Capt. John Smith and Pocahontas
Written and Researched by Margaret Odrowaz-Sypniewski, B.F.A.
The controversial issue of John Smith and Pocahontas is a subject of considerable debate. Philip L. Barbour first formulated evidence in his The Three Worlds of Captain John Smith. This book explains that the apparent lifesaving actions of Pocahontas was in fact part of an adoption ritual that was misinterpreted by Smith. This is accepted by Mossiker, Karen Ordahl Kupperman, Jean Fritz, Peter Hulme, and J.A. Leo Lemay (all scholars in the area of Powhatan history). Helen Rountree doesn't fully accept the theory because she felt that too little was known about the Powhatan adoption rituals to be certain. In order to explore this further we must look at the facts:
- Powhatan was the place Powhatan was born. Powhatan meant "shaman's village or hill."
- Pocahontas was born circa 1595. Her half brother was Parahunt. He was known as "Little Powhatan."
- Powhatan was a political leader of six to seven tribes in the late sixteenth century, and by 1607 this number expanded to over thirty tribes. He had Tsenacommacah, a territory or "paramount chiefdom," which was densely inhabited. All villages were required to "pay tribute" to Powhatan. 80% of all produce: corn, beans, skins, etc. were reserved for him (Strachey).
- The English arrive in Virginia in 1607. Pocahontas is age 11 or 12.
- December 1607 - Pocahontas "saves" Smith's life. However, she was still young and would most likely have been banned from this ceremony.
Captain John Smith
Portrait by Simon van de Passe - 1616
- The traditional story of his rescue, by Captain John Smith, was written in 1624 in a book called John Smith's General Historie. This book was printed after Pocahontas and her father were both dead, and could not speak for themselves. He uncle was the only one still living.
- At the time of the rescue, according to Davis' description, Pocahontas would have been twelve and possibly thirteen, and although probably old enough to have a romantic (or even a sexual) response to the handsome captain, she would not have been as nubile as Captain Smith wanted his readers to believe.
- It has been pointed out that young Powhatan women begin to wear clothing upon reaching the age of twelve, but this fact did not stop Smith from reporting the naked, cartwheeling Pocahontas.

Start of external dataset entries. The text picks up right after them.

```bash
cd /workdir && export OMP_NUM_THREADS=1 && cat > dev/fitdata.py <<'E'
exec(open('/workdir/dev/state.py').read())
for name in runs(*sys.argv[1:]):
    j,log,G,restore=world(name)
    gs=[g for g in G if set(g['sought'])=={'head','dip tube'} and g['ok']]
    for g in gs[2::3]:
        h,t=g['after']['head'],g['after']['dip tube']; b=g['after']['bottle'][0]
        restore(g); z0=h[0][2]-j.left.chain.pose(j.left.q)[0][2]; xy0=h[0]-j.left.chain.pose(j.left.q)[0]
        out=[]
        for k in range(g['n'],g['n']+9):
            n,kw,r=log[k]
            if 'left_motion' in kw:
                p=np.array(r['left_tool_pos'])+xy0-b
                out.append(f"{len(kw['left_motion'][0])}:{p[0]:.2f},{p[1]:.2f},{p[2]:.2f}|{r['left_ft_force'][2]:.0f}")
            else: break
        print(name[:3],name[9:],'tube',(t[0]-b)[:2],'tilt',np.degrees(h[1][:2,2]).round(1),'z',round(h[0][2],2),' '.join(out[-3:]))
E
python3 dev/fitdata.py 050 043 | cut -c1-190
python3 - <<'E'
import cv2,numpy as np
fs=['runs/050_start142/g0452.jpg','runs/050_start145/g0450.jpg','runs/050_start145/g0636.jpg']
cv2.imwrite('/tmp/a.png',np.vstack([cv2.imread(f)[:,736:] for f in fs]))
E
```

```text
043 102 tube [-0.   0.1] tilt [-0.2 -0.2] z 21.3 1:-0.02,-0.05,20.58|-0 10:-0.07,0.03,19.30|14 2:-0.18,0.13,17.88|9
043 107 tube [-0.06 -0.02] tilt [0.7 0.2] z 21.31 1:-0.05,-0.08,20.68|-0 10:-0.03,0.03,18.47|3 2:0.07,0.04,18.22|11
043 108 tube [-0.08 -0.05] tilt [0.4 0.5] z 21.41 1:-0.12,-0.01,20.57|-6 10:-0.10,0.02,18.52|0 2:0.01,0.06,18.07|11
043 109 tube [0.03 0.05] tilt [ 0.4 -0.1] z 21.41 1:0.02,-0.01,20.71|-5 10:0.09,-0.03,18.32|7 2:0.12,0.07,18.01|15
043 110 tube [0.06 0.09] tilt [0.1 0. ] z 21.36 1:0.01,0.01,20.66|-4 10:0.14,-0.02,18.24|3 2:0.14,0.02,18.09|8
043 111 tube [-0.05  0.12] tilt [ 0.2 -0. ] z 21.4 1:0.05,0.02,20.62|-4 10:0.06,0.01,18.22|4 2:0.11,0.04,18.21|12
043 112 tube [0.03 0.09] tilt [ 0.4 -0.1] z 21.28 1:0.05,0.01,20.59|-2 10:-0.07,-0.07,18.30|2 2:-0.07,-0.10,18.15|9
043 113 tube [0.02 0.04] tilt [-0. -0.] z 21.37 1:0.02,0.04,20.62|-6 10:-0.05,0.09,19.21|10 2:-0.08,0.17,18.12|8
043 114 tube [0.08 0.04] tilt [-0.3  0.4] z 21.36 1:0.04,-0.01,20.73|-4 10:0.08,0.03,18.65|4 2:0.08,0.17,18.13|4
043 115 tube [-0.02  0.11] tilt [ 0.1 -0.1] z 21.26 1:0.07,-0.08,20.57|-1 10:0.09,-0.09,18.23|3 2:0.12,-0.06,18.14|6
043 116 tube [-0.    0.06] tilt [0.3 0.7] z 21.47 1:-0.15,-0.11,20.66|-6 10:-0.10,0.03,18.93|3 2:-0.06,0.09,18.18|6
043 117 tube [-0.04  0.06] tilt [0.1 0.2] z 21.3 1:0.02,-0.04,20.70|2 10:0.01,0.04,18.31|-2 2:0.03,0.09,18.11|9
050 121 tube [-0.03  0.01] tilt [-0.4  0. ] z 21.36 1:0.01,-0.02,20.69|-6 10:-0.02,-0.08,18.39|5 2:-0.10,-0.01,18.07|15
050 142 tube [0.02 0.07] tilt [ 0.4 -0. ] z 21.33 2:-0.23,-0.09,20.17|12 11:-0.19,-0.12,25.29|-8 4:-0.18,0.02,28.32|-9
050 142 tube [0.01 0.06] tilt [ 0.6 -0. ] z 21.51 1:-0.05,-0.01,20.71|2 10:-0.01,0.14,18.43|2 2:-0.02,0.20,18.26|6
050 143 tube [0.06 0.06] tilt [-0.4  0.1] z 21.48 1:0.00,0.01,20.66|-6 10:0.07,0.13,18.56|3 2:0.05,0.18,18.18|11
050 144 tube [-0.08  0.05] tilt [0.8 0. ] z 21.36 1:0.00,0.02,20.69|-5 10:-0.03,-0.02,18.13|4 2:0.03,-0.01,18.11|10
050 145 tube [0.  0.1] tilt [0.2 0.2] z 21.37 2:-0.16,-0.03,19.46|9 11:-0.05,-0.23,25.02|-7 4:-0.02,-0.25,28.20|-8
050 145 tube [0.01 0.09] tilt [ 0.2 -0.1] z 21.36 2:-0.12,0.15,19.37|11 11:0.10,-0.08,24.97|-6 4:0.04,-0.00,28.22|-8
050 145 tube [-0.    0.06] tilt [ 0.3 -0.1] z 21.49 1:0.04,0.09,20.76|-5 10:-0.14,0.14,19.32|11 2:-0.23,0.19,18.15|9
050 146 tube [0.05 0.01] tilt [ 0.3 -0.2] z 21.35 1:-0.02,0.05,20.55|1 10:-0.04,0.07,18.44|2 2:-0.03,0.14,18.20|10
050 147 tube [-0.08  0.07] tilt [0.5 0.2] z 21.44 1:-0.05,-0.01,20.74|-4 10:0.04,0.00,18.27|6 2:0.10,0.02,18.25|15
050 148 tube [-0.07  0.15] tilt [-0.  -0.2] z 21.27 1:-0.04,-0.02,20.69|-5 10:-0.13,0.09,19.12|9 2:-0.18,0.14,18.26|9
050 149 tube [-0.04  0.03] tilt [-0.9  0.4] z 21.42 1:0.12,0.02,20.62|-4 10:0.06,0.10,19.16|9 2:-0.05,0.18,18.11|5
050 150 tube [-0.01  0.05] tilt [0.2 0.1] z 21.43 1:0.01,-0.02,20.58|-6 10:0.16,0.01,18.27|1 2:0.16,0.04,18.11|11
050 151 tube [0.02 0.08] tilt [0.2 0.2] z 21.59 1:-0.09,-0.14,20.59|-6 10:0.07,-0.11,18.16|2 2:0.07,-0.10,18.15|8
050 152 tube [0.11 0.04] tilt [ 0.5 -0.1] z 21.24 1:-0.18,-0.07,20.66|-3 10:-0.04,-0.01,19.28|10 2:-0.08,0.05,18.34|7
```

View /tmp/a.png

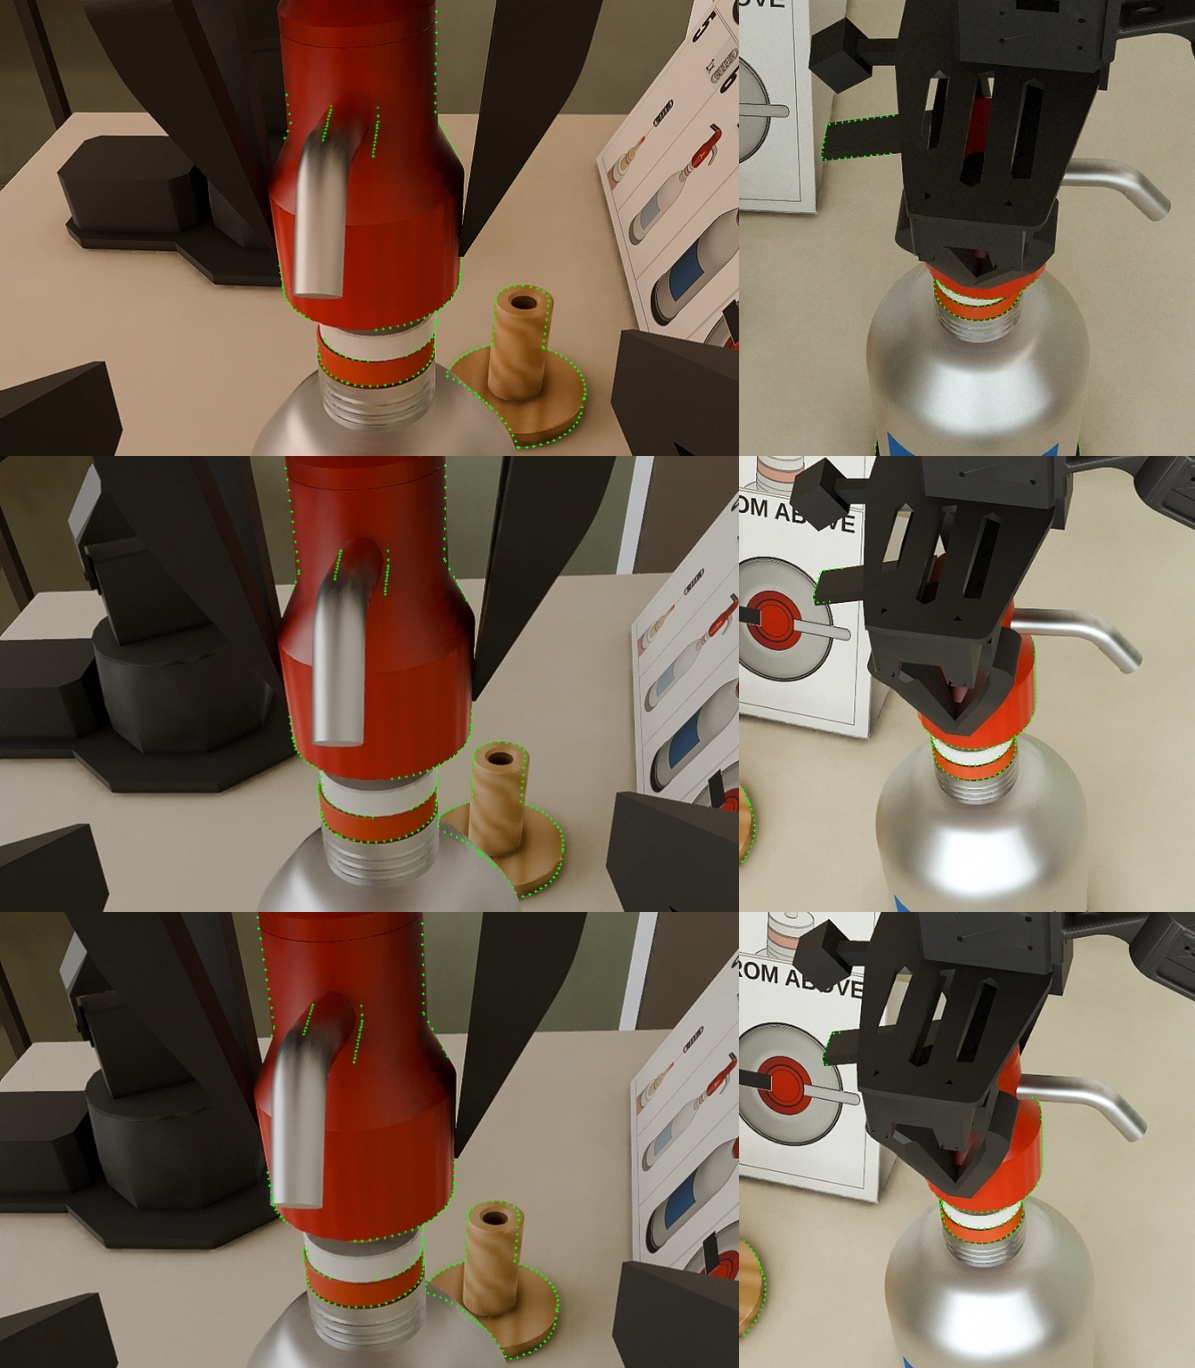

- Smith also described Pocahontas leading a coterie of thirty native women "naked out of the woods, only covered behind and before with a few leaves, their bodies all painted. A wild orgy-like performance followed." They were said to have invited Smith into their lodgings where they "tormented" him with sexual advances. All this indicating that Indian women lusted to have sex with white men. This was hardly the actions of a twelve year old.
- 1608-1609 - Captain John Smith forces the colonists to work six hours a day in the fields. They complain bitterly and sent him away to never return again.
- 1609 - October 1609 - Smith leaves the colony. The colonists are said to return to bowling in the streets. Several dozen colonists join the Indians. They bring them firearms and steel weapons such as knives.
- 1612 - John Rolfe was the first Englishman to grow tobacco in Virginia.
- 1612 - the governor recaptures the fugitives. The lucky ones are hanged or shot. The unlucky ones were burned at the stake or had their backs broken on "the wheels."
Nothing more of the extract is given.